The web has many things going for it. It's no mystery why it's so popular. It's the leading platform to share information and media with the world. It is also a platform for apps that have a unique and very powerful advantage: you can just link to an app and you can use it just a couple seconds later, everything is automatically saved and loadable from any web-connected device, and if you don't want to use it again you can simply forget about it. This is a much nicer experience compared to manually downloading and installing/extracting an app.

However, the web has many serious problems. The web originated in the early 90s as a way to browse text and images, and new things have been haphazardly stacked on top of that over time, resulting in what we have today. It is a lot trickier to make dynamic content for the web than it should be. Due to the limitations of JavaScript, its web API and the web overall, anything scripted for the web browser feels like it's a flimsy hack. People have made much software to try to make things more sane--jQuery, CoffeeScript, GWT, etc.--but they can't solve the deep architectural problems that the platform faces. The time we could be spending focusing on making cool things is lost trying to wrestle with web browsers to get them to do what we want them to do. That's a huge loss in productivity.

We would all benefit if we redesigned the web from the ground-up.


I disagree with the premise, things have gotten a lot simpler.

I think you need to make distinction between website and web application. The latter came later and is by definition a lot more complex, I assume this is mainly where the premise originates from.

But having gone through building websites with frames, tables, png's for box shadows and border radius, jQuery and php based web apps, and having spend many days making my grunt/gulp/webpack config work and supporting IE, I can with great certainty say things have never been easier than they are now.

Now, is it necessary [to build webapps]; Yes. Usability expectations have gone up, the level of details and polishing has gone up, more interactivity, and more sophisticated visual elements. Webapp now do things native applications could not do back in the day.


So, the thing is... I'm not a webdev, though I've done web development in the distant past (early noughties). I'm not a desktop dev, though again done it in the late nineties and early noughties. I messed around with modern desktop/mobile dev recently (specifically Cocoa) and it's basically fine; in many ways simpler and better abstracted than what I was used to (mostly GTK+ and some win32 stuff back in the day). I looked at modern webdev stuff... and I'm sorry, it's insane. Vast increase in complexity for, for most purposes, no real gains.

I can't think of anywhere else this is the case. If you want to access an SQL database, that's easier than it used to be, and better abstractions on top are available if you want them. If you want to write a web API, that's easier than it used to be, and again nice abstractions are available. If you want to process tens of terabytes of data, that's so much easier it's not even funny. But if you want to write a webapp... unless you totally ignore the modern stuff it's vastly, vastly more complex than it used to be.
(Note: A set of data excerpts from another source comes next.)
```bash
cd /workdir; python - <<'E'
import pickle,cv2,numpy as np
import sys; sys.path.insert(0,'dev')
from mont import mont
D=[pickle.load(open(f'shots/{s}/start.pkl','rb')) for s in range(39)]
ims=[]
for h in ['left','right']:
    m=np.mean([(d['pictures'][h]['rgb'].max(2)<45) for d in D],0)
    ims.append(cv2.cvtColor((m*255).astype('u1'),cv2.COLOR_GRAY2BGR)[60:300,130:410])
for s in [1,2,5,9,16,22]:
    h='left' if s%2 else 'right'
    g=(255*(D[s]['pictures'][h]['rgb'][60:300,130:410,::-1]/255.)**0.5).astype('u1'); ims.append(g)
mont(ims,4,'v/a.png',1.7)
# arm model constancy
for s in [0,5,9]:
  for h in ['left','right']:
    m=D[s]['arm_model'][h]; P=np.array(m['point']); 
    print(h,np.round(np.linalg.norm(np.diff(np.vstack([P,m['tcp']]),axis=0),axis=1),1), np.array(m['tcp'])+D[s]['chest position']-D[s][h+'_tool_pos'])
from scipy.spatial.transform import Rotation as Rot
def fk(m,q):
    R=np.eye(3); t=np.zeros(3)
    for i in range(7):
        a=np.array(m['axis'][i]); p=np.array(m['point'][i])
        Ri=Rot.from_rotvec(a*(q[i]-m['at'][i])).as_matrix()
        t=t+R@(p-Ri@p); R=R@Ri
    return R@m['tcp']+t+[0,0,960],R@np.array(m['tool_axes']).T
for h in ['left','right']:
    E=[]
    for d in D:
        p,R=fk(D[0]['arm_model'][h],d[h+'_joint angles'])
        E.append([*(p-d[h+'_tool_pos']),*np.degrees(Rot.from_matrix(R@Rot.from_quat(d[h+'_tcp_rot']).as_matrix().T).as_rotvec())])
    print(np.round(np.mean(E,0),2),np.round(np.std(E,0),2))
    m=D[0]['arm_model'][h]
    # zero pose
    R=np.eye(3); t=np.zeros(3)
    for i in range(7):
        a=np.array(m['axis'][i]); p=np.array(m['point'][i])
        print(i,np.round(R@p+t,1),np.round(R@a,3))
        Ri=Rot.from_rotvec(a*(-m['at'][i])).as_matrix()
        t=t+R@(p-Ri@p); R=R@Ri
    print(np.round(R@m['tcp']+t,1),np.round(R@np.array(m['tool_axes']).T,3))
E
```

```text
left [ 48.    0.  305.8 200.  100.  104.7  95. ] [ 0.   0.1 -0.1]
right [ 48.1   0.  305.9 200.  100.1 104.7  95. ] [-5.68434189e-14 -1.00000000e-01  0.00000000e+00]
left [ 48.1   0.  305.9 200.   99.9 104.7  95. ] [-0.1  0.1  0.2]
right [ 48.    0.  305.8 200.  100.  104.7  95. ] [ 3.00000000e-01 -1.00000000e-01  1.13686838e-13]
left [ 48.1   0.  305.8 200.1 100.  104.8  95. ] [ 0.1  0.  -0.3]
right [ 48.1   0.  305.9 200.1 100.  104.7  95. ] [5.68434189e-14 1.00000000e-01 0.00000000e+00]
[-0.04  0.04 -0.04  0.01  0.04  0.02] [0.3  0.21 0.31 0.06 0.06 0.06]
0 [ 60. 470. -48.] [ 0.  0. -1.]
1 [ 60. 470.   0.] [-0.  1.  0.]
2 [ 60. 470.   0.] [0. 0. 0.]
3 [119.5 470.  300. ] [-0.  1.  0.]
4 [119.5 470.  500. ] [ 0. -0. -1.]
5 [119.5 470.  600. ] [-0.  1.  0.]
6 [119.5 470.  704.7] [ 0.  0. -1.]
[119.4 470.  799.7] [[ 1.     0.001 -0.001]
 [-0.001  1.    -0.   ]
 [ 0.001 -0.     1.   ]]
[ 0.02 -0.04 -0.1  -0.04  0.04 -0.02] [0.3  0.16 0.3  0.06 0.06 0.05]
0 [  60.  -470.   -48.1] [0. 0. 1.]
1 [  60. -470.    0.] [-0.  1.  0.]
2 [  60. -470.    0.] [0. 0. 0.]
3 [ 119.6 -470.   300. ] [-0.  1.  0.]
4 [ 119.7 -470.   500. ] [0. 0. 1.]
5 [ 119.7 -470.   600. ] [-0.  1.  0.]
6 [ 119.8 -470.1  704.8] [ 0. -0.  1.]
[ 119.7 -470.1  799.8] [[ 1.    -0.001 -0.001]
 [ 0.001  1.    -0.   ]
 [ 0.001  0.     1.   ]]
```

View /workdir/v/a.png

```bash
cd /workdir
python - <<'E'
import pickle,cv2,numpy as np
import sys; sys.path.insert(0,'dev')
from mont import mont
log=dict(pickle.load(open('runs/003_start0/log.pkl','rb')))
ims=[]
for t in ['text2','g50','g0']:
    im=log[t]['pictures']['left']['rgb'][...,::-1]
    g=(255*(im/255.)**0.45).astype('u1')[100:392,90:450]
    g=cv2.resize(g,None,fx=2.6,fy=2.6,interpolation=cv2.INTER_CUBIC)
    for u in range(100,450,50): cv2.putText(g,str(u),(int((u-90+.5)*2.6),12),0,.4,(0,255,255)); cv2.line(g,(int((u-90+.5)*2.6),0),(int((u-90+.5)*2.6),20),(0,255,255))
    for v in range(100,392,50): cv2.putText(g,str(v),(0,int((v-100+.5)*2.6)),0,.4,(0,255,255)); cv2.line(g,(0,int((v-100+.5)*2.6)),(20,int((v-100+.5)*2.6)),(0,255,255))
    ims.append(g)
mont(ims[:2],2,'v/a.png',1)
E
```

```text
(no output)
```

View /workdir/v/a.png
I suppose this may be my grumpy old man side coming out, but I really don't find modern single page apps to be a better experience than mid-noughties webapps in the vast majority of cases. They're usually worse; in particular they're usually slower, and mess with UI expectations more. And yet they are _vastly_ more difficult to produce. The whole thing seems like it took a wrong turn somewhere.


that's nonsense. As OP points out the bedrock of the web is a protocol designed for displaying more or less plain text documents from the 90s and everything else is essentially a hack on top of it. Native apps have plenty of ideas worth stealing, it's just that this is pretty tough to do. (the event based style of web apps for example as a mechanism existed forever in just about any desktop ui framework).